Project Description
This project is dedicated to providing a robust platform for developing and validating cutting-edge solutions within the 5G cellular network domain, including the multi-source fusion of data in C-V2X networks and the application of Reinforcement Learning (RL) algorithms for dynamic optimization. These solutions are tailored to adaptively respond to fluctuating Quality of Service (QoS) demands and resource needs. At the heart of this initiative is the construction of a digital twin of the 5G network, which meticulously replicates the Verizon 5G lab environment. This simulated framework not only facilitates rigorous analysis but also ensures that all architectural and operational characteristics are precisely aligned with those of the actual lab environment, thereby providing a foundation for detailed data analysis and performance benchmarking. Through this platform, the project aims to drive the effective development and validation of AI/ML solutions, ensuring these technologies can significantly contribute to the sophistication and adaptability of 5G network strategies.

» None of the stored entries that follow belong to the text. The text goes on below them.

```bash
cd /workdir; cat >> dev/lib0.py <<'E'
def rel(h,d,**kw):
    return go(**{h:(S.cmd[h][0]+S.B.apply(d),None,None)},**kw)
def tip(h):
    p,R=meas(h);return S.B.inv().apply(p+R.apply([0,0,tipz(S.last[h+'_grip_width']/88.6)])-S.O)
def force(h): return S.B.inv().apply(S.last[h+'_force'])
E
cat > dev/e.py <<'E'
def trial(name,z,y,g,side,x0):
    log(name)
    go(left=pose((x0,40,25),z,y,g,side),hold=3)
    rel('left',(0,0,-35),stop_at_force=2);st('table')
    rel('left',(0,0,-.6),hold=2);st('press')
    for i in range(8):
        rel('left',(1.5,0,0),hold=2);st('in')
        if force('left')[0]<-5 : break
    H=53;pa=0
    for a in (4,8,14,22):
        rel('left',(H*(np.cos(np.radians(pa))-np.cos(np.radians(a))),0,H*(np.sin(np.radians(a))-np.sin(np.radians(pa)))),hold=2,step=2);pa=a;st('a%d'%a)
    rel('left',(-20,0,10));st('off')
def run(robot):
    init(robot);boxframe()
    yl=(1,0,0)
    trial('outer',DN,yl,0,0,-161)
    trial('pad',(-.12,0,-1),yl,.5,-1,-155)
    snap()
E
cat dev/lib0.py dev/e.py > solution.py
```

Verizon Lab Digital Twin Testbed
In partnership with Keysight Technologies, and Verizon, this initiative utilizes the Exata platform to develop highly accurate digital twins of existing 5G networks. The network architecture in the digital twin encompasses elements such as the AMF, AUSF, SMF, UPF, and DN, integrated with a RAN network that includes a GnodeB and two UEs. This setup is crucial for simulating realistic wireless channel models and traffic patterns, which are essential for the subsequent data analysis phase.
Data Analysis to Identify Real-to-Simulation Gaps
Our ongoing analysis of 5G network performance under various traffic conditions (CBR and FTP) is essential for tuning our key performance indicators—latency, throughput, packet loss, jitter, and buffering rate. Through time series and histogram analyses, we're pinpointing trends and understanding how different loads and UE numbers affect network performance. Initial trends indicate a significant inverse correlation between latency and throughput, with increased traffic exacerbating jitter and packet loss. These insights from statistical testing are crucial for guiding our network optimization strategies. As we progress, we aim to minimize the discrepancies between our digital twin simulations and real Verizon 5G lab data. This gap analysis is not only pivotal for refining our simulation models but also sets the foundation for developing and implementing an AI/ML algorithm. By understanding these gaps, we can better predict how AI/ML solutions might differentially impact network performance in simulated versus real settings, thereby enhancing the accuracy and efficacy of our AI-driven optimization strategies.